Many trucking company executives consider information to be a vital asset – second only to people. Information provides visibility, control and competitive advantage.
With technologies such as “virtualized” storage area networks and cloud computing, companies can ensure information always is available. Document imaging and data warehousing technology also can help fleets cut through the clutter to find what they need quickly.
A drawback of technology, however, is that information doesn’t disappear the moment it’s no longer needed. Storage is so inexpensive that fleets rarely need to clear their hard drives to make space for more data.
Cross Country Courier has at least 90 days of information stored in a high-availability disaster-proof environment; the Bismarck, N.D.-based company also backs up data monthly and annually. But the amount of images and operating data it has on hand goes back to 2004, which probably is more data than necessary, says Jay Dillman, vice president of information technology for the 200-truck less-than-truckload carrier.
The company’s transportation management software system mostly is to blame; the software lacks a feature for archiving data on a set schedule. Having previously worked at a large bank before joining Cross Country Courier in 2006, Dillman has experience with executing data retention policies with precision.
“At 90 days, we shredded paper like there was no tomorrow,” he says. “We did the same thing with data.”
Destroying data can be as important as retaining it. The destruction of data is more of a risk management strategy than an IT strategy for freeing up resources. Amid the changing landscape of rules, regulations, risks and data sources, a fleet should give its data retention policies and the technology used to execute those policies a closer look.
Forces at play
Data retention policy took a serious turn on Dec. 1, 2006. That’s when a change in the Federal Rules of Civil Procedure placed the burden on the parties involved in a lawsuit to discuss early in litigation what electronically stored information could be available for discovery.

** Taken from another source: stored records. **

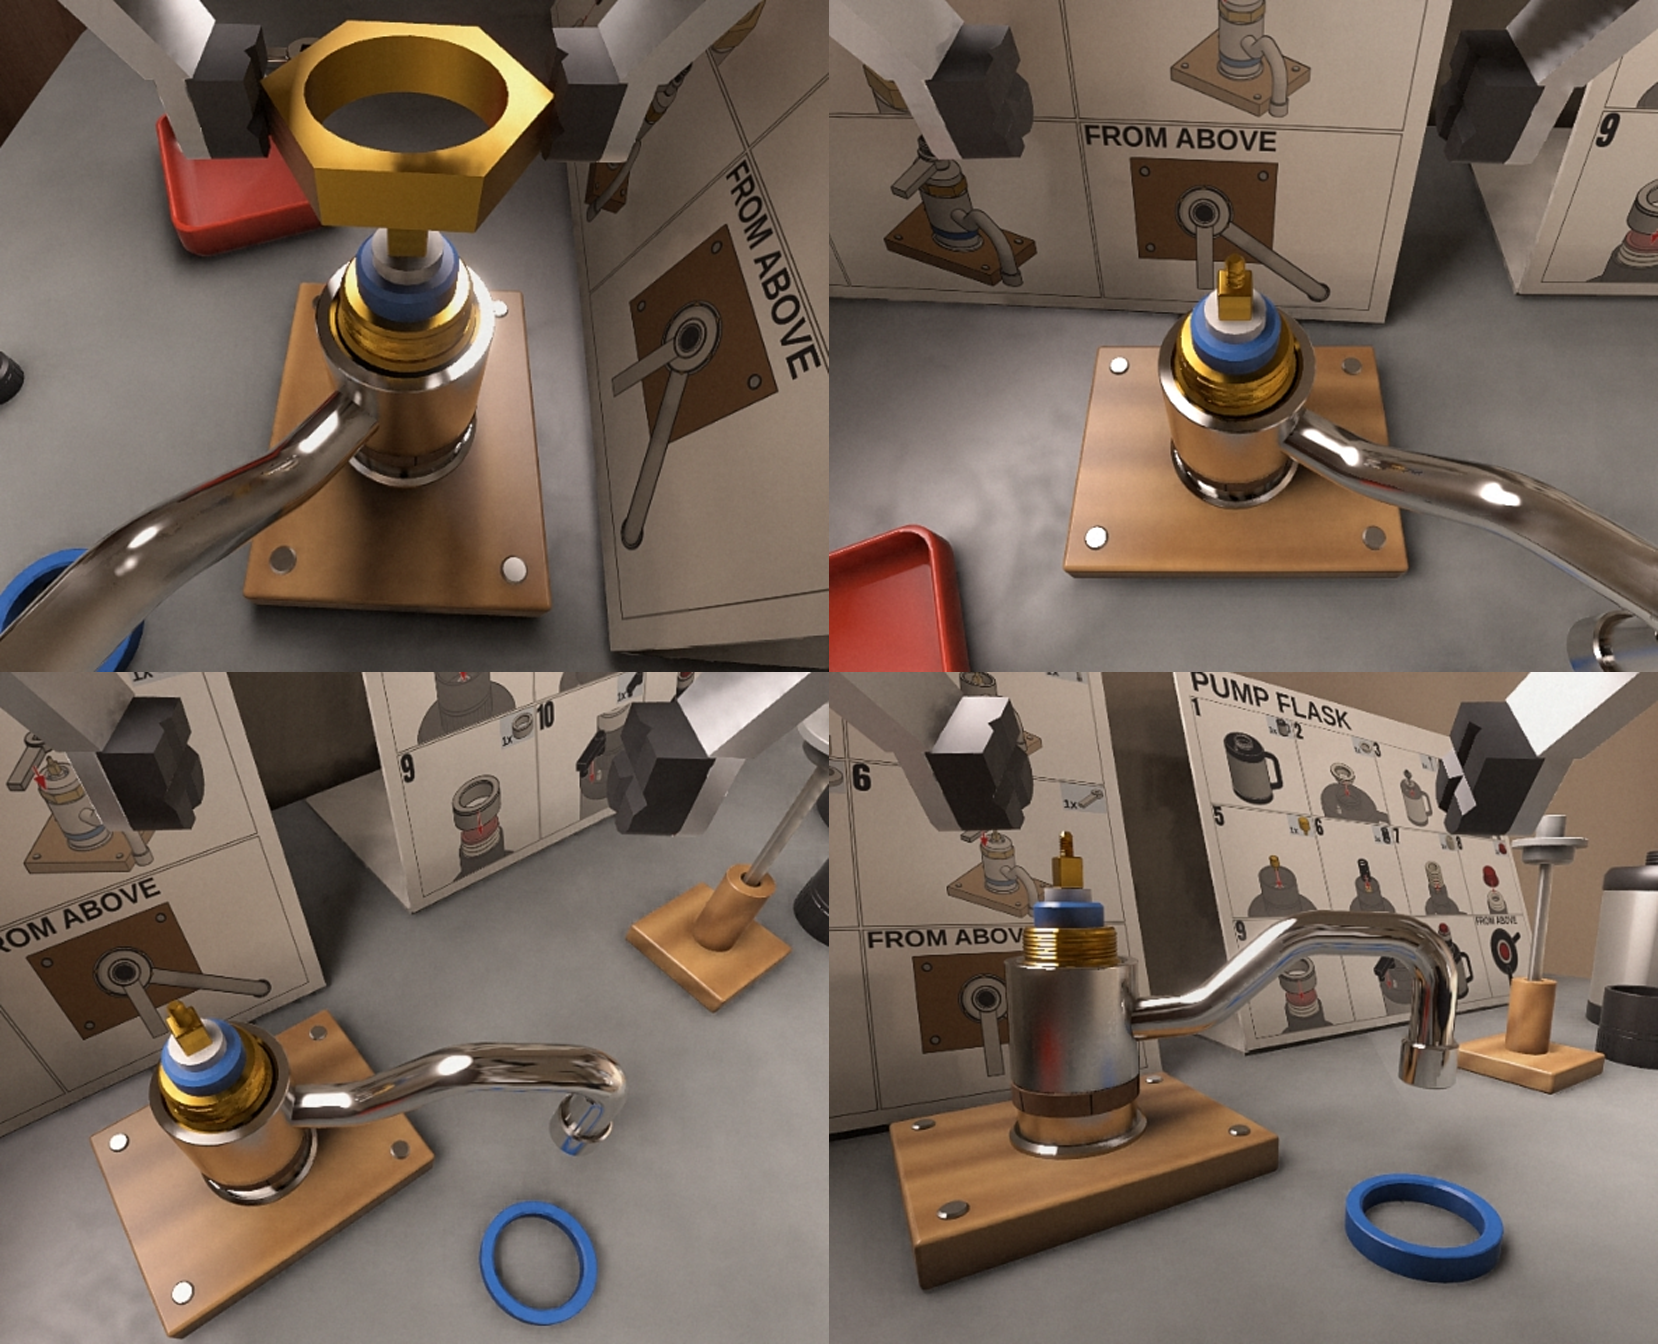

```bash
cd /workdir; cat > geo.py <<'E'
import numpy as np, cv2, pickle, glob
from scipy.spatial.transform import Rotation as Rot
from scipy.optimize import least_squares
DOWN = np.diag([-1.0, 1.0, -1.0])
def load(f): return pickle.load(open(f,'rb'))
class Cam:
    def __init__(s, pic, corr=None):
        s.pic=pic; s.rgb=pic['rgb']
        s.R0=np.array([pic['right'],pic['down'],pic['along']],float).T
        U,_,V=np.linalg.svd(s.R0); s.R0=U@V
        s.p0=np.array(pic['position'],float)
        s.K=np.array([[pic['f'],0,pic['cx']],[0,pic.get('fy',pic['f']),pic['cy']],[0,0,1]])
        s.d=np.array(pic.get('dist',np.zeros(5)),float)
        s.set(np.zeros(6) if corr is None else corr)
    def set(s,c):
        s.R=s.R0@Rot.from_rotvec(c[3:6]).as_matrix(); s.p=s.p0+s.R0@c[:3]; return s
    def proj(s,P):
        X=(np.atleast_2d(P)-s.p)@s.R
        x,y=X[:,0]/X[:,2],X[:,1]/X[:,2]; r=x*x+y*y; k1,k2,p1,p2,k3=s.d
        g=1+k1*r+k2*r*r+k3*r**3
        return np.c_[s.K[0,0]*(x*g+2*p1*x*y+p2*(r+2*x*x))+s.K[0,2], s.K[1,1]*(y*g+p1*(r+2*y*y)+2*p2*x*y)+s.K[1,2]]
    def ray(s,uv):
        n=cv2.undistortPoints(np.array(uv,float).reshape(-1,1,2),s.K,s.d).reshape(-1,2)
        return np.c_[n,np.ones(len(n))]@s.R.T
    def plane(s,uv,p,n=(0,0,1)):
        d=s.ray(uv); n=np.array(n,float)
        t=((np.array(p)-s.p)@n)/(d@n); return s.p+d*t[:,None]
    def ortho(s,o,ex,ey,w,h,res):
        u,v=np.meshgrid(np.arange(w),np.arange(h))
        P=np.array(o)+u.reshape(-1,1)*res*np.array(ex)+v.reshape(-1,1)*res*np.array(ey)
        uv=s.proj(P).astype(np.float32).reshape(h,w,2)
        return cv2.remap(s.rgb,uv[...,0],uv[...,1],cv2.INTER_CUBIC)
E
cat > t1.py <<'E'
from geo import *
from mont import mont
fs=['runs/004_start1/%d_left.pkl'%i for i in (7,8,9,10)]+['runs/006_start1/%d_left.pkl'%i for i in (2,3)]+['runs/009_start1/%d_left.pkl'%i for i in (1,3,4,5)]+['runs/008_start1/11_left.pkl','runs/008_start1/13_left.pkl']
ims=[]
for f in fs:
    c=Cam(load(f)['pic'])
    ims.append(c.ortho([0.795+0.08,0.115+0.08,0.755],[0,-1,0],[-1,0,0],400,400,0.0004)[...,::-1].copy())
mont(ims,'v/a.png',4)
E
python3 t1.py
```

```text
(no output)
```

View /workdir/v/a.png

In practical terms, this law means a party has a legal obligation to preserve all data that could be relevant to a dispute that reasonably could lead to litigation. Exempt from this so-called electronic discovery law is data destroyed during the normal course of business.
All data that is related to a dispute must be preserved or placed in “litigation hold” until the dispute is resolved, says Steve Silverman, an expert of electronic discovery matters and an attorney at Pittsburgh-based law firm Tucker Arensberg.
Before this electronic discovery law, Southeastern Freight Lines was retaining all documents and data according to established legal and regulatory guidelines. But the e-discovery law caused management to review all corporate data and decisions about retention for data that did not fit within specified guidelines.